München, 05.11.2019 | 09:10 | lvo

Ganz Europa muss sich auf ungemütliche Tage und sibirische Kälte einstellen. Grund ist Sturm Amelie, der zunächst die Britischen Inseln trifft und sich schließlich über Mitteleuropa bis nach Spanien, Italien und die Balkanhalbinsel ausbreitet. Hinzu kommt ein Temperaturabfall von bis zu zehn Grad Celsius unter dem Novemberdurchschnitt, der stellenweise zu Schnee und Frost führen kann. Örtlich muss daher mit kurzfristigen Straßensperrungen gerechnet werden, auch wetterbedingte Flugverspätungen oder –ausfälle sowie lokale Einschränkungen der touristischen Infrastruktur sind nicht auszuschließen.


Sturm und Unwetter
Herbststurm Amelie bringt Regen, Wind und Kälte nach Europa.
In weiten Teilen Frankreichs, Italiens und Spaniens herrscht bereits eine Unwetterwarnung. Hier fegen bereits seit dem Wochenende Starkwind und heftige Schauer übers Land. Diese sollen sich Angaben mehrerer Wetterdienste zufolge weiter verstärken. In Spanien gilt die Warnstufe Orange insbesondere für den Norden des Landes. Auch für den Westen der Balearen, auf Ibiza, wurde die Warnstufe Gelb erklärt. In Frankreich ist insbesondere im Süden und Westen des Landes auf die Wetterlage zu achten. Urlauber in Italien sollten allerorts aufmerksam sein: Die zweithöchste Unwetterwarnstufe Rot wurde nahezu im ganzen Land ausgerufen.

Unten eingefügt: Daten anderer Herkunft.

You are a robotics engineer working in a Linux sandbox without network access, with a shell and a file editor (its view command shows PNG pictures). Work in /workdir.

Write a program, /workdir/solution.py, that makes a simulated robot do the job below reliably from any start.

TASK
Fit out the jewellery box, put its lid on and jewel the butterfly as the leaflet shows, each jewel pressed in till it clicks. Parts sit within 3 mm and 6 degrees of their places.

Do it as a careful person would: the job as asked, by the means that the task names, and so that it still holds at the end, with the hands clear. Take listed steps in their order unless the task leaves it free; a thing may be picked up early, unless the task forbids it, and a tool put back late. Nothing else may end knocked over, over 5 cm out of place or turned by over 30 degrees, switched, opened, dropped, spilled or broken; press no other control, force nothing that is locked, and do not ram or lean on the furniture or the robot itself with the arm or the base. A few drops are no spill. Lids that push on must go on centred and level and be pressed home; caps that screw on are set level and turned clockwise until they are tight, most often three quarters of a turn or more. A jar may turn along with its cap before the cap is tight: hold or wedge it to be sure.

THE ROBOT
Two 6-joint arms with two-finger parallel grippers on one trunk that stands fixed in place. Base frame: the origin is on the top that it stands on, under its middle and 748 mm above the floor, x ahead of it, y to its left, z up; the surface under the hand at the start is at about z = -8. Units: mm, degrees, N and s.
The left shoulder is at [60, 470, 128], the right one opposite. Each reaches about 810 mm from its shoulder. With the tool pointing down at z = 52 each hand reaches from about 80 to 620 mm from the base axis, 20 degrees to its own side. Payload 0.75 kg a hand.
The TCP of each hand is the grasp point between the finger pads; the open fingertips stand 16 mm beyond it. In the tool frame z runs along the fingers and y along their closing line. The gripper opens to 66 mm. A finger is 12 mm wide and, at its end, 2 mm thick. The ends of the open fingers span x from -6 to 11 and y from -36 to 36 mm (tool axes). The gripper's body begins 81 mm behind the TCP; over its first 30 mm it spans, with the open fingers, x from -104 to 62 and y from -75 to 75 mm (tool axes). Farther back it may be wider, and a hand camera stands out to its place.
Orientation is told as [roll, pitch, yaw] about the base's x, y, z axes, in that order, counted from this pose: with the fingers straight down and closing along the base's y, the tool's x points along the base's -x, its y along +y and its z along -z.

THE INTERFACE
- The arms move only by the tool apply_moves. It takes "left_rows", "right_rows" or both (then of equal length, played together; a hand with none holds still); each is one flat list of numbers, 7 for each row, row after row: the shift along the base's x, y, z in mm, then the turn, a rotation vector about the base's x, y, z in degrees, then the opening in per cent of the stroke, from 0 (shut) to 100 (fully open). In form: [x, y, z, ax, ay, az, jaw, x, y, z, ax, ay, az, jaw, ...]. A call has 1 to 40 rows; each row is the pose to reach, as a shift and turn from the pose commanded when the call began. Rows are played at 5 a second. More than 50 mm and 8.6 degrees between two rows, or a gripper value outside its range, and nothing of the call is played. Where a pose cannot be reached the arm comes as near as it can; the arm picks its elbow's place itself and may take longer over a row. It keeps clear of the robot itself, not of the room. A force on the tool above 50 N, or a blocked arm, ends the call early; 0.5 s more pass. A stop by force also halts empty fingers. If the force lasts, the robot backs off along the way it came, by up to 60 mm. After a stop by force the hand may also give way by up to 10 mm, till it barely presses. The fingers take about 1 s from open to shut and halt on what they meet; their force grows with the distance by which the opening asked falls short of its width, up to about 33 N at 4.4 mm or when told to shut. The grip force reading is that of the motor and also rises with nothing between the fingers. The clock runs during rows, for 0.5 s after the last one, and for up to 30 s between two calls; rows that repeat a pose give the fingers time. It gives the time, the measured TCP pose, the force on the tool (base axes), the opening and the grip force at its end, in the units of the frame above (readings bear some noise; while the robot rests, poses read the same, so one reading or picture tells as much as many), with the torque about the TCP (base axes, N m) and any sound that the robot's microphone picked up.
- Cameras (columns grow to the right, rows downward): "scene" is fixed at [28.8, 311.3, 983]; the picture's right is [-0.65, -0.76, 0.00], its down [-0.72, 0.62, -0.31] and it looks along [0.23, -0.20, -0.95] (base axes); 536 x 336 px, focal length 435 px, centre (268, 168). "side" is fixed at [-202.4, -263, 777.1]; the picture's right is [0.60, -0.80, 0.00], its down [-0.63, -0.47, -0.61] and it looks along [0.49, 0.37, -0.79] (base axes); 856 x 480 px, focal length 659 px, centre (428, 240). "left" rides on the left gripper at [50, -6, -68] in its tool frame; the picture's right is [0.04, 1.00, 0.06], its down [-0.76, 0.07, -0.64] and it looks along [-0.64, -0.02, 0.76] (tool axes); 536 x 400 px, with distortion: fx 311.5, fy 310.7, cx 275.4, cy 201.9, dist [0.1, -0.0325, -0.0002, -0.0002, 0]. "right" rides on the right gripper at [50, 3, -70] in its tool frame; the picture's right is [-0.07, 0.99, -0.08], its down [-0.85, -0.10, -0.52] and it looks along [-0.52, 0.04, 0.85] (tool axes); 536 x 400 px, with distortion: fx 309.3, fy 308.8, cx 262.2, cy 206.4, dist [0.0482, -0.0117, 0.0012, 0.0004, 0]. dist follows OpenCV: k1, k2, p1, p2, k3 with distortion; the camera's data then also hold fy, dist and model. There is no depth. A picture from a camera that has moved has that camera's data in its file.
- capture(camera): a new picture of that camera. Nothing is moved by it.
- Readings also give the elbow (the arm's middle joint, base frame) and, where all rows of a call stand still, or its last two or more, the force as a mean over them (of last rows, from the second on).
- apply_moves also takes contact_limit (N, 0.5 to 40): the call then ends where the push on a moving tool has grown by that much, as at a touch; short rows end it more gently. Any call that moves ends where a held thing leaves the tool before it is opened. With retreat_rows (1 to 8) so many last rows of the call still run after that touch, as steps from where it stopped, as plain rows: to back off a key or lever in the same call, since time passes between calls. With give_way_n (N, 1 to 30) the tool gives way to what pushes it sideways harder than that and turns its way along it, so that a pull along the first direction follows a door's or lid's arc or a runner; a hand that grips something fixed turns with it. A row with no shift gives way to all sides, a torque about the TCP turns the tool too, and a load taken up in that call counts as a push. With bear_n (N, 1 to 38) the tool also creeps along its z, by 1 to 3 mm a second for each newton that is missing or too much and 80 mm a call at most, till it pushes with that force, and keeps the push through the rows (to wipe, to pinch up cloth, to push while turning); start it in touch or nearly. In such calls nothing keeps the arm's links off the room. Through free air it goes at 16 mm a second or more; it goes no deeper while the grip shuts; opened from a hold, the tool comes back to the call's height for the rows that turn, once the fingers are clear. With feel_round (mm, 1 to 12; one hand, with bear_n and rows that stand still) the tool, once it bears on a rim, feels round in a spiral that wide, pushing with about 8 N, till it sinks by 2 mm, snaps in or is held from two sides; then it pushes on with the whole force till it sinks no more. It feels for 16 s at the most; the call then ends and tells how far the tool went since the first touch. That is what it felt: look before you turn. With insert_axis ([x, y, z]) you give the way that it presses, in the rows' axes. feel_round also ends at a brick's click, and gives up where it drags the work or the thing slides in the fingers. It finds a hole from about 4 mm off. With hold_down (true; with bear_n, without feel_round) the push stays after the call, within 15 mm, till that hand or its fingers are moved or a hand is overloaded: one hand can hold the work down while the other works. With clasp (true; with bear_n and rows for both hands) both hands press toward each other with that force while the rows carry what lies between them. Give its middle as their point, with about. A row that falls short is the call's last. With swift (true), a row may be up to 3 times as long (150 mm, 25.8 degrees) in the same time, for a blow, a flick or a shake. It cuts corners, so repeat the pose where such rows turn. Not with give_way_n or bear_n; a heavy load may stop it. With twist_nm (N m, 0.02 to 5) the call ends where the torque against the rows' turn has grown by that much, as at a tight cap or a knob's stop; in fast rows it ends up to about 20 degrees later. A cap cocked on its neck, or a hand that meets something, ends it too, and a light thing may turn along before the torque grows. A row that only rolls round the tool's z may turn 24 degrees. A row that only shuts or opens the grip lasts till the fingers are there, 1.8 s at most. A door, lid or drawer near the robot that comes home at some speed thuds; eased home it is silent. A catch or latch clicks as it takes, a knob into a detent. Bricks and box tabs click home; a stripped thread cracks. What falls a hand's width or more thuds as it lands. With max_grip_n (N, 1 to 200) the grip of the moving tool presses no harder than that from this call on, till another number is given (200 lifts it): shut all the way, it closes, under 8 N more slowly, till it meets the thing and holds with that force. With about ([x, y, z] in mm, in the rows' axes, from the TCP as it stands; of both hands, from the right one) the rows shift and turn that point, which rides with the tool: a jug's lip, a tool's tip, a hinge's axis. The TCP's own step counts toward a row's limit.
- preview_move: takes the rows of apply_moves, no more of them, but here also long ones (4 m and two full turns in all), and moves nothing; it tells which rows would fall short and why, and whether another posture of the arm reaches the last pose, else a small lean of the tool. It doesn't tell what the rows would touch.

Sturm Amelie ist aus den Überresten des Atlantikhurrikans Pablo entstanden. Dieser hatte zunächst die Britischen Inseln mit extremem Seegang, heftigem Regen und Starkwind gebeutelt. Im weiteren Verlauf bewegt sich das Unwetter am Dienstag über die Adria auf die Balkanhalbinsel zu. Auch hier ist schließlich mit Sturzfluten und Unwettern zu rechnen.